Neste
quase fim de dezembro, talvez valha fazer um balanço retrospectivo dos meus
textos publicados em diversos órgãos da imprensa, não só neste 2023 como nestes
últimos cinco anos. É o caso do comentário publicado em 15 de janeiro de 2019,
sob o título "Charlie Hebdo e a volta do obscurantismo".
Os
jornalistas sobreviventes do massacre da redação satírica da revista no 7 de
janeiro de 2015, por dois jihadistas islâmicos fanatizados, fizeram um número
especial em memória dos onze caricaturistas e redatores assassinados por
rajadas de Kalashnikov.

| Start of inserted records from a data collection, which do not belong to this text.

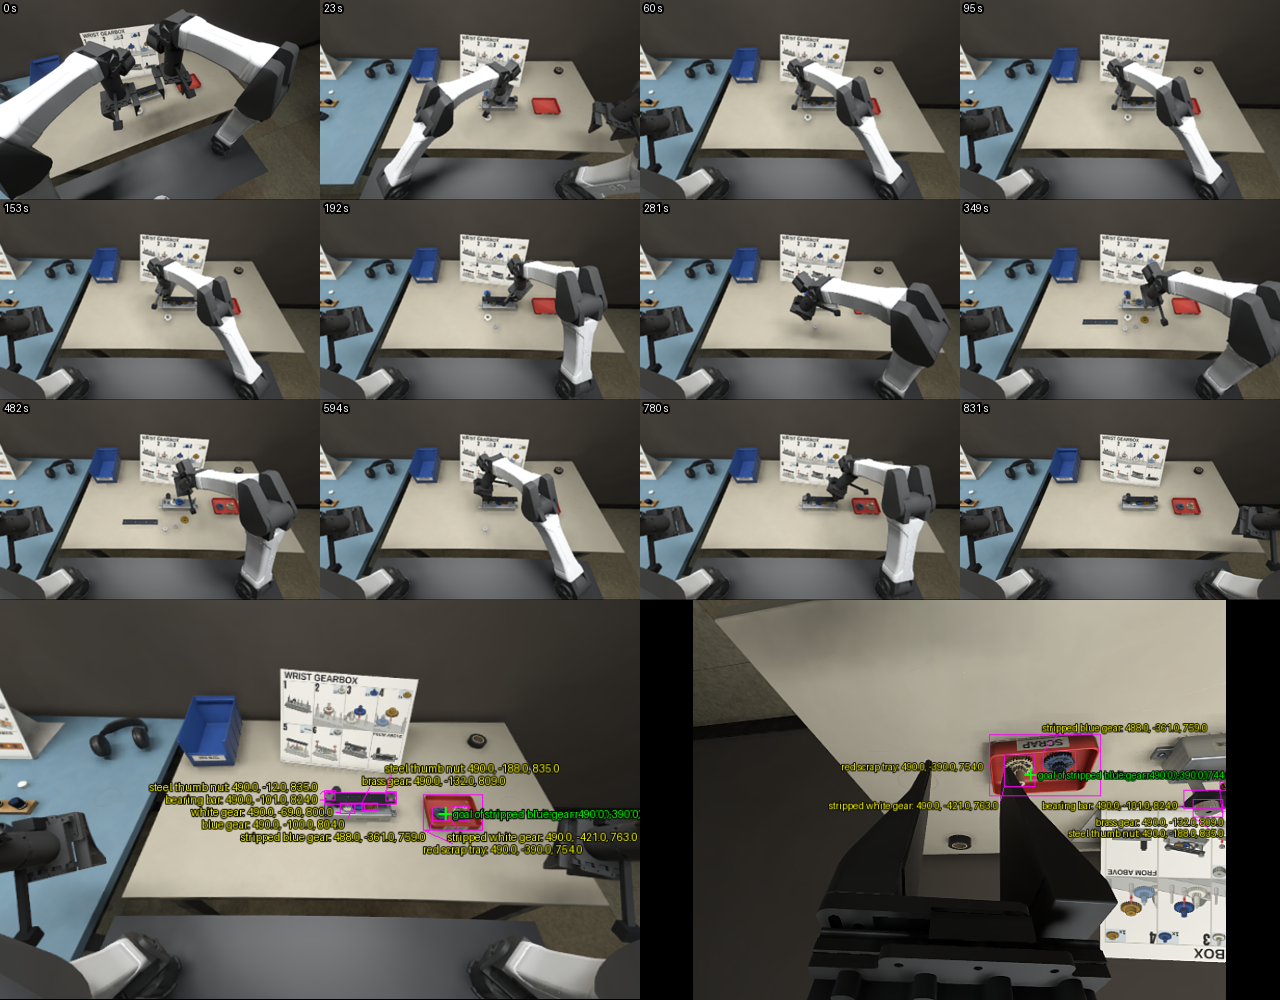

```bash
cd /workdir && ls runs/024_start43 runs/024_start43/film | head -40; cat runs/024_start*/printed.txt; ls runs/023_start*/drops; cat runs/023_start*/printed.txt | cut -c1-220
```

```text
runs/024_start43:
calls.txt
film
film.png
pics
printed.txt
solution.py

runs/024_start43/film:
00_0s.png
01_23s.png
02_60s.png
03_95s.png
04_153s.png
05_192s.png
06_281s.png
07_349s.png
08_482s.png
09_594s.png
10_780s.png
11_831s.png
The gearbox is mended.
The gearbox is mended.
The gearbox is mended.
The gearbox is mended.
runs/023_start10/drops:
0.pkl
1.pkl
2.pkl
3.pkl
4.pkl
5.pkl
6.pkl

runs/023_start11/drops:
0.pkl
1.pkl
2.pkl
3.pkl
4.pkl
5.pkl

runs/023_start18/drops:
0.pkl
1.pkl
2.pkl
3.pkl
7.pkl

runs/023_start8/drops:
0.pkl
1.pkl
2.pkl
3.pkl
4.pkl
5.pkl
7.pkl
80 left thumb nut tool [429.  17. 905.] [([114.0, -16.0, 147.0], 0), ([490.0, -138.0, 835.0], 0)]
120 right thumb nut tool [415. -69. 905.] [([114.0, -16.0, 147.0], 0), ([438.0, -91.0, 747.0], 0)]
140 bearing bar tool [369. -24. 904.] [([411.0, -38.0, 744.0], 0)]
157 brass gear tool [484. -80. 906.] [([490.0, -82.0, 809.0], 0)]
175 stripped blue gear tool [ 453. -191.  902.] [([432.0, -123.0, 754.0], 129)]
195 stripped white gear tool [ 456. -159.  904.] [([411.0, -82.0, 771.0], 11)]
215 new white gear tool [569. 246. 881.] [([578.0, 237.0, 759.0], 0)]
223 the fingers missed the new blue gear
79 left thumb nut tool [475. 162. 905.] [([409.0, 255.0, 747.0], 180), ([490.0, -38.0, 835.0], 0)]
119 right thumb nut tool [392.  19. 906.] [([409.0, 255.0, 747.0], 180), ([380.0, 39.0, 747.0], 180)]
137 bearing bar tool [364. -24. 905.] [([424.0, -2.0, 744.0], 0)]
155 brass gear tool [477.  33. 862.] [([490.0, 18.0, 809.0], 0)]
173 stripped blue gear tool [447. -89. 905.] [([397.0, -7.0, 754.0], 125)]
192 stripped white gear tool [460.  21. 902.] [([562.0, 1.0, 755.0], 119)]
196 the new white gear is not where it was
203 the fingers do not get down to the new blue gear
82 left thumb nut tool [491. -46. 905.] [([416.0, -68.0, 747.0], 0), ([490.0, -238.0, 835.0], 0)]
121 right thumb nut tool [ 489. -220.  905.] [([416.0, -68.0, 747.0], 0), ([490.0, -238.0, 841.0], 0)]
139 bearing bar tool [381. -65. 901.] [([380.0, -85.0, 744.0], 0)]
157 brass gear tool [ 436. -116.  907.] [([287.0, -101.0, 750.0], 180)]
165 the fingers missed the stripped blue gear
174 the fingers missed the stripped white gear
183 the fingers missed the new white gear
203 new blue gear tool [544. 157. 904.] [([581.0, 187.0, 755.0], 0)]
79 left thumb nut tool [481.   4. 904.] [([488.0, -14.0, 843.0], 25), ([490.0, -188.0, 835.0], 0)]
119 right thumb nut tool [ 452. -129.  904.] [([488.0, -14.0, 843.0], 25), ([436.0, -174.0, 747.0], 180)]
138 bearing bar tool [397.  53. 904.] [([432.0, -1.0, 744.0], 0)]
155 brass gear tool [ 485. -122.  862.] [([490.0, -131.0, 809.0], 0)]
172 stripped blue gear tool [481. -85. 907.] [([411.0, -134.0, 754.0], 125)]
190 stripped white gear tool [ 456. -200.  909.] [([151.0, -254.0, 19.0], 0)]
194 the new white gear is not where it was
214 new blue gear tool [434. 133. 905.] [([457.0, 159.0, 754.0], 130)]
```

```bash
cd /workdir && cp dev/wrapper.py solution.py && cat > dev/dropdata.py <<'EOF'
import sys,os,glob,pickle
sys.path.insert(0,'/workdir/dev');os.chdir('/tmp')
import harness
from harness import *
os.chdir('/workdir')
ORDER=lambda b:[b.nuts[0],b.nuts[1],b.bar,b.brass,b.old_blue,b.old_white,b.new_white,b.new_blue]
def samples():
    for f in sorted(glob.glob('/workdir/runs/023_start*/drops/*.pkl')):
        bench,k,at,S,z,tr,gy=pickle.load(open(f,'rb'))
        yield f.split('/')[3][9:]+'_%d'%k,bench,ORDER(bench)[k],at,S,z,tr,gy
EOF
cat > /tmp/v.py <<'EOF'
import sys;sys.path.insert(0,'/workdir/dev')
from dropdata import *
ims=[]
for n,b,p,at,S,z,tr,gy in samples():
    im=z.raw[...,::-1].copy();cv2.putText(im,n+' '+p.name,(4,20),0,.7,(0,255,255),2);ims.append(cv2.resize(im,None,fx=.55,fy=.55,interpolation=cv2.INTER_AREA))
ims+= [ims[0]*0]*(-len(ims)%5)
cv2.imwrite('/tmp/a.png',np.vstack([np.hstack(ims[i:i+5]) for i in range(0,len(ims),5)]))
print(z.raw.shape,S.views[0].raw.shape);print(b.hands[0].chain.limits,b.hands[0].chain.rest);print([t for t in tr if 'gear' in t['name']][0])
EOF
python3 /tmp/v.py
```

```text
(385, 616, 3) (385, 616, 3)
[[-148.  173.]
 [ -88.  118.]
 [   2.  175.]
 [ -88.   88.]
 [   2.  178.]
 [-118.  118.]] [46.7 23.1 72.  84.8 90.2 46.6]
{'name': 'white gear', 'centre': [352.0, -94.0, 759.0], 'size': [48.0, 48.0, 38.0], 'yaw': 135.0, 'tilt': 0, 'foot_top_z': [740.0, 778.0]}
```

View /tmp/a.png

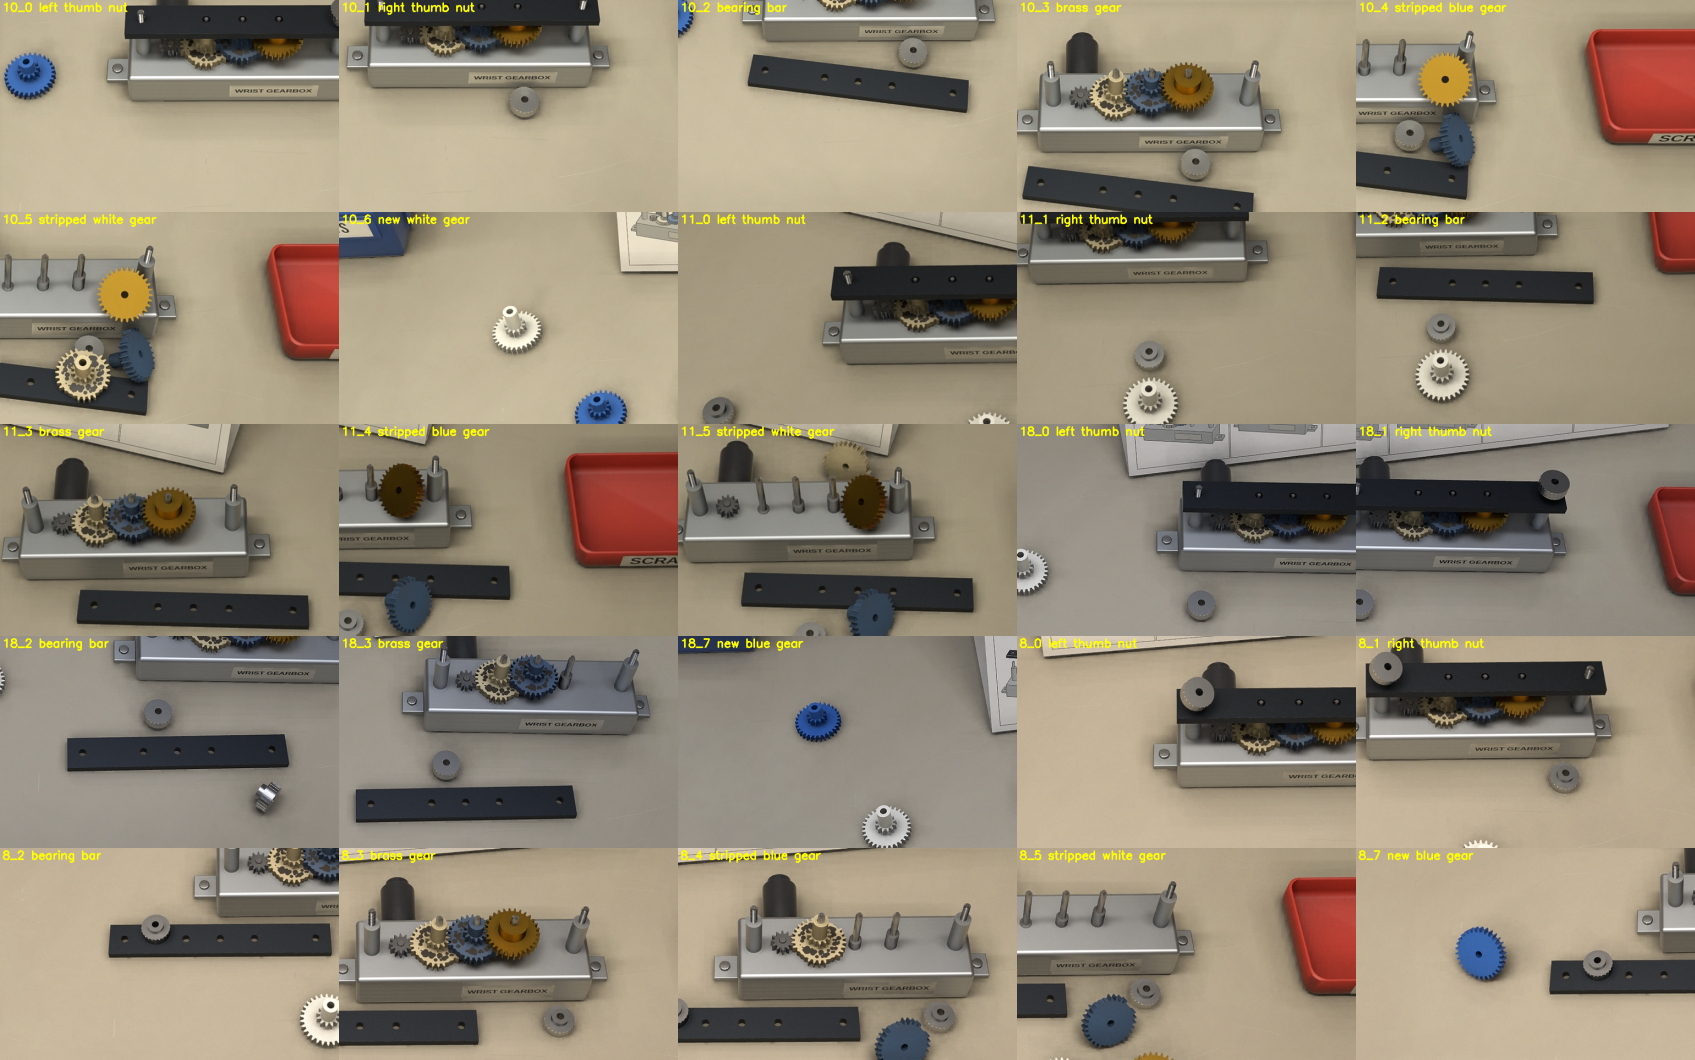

E eu comentava a
capa da edição especial do Charlie Hebdo, na qual um cardeal e um imã muçulmano
sopram na chama de uma vela para permitir o retorno ao obscurantismo. E lembro
que, por uma coincidência, no mesmo dia do massacre dos caricaturistas por
terem publicado uma capa com caricatura de Maomé, tinha sido lançado em Paris
um livro do escritor Michel Houellebecq com o título Submissão.
Submissão
é a palavra mais ouvida nas igrejas e nos minaretes e significa a sujeição
completa do fiel crente a Deus, Jesus ou Alá. O livro, hoje com nove anos, é
bastante atual na sua maneira de imaginar a islamização francesa: na eleição
presidencial de um político muçulmano. carismático nas periferias, onde há uma
predominância de descendentes da imigração muçulmana, que chega ao segundo
turno. É algo já conhecido no Brasil, o populismo político-religioso que elegeu
Bolsonaro.
Na
ficção política do escritor francês, o líder carismático dirige um novo partido
"a Irmandade Muçulmana" e deve
enfrentar, no segundo turno, a candidata da Frente Nacional Marine Le Pen.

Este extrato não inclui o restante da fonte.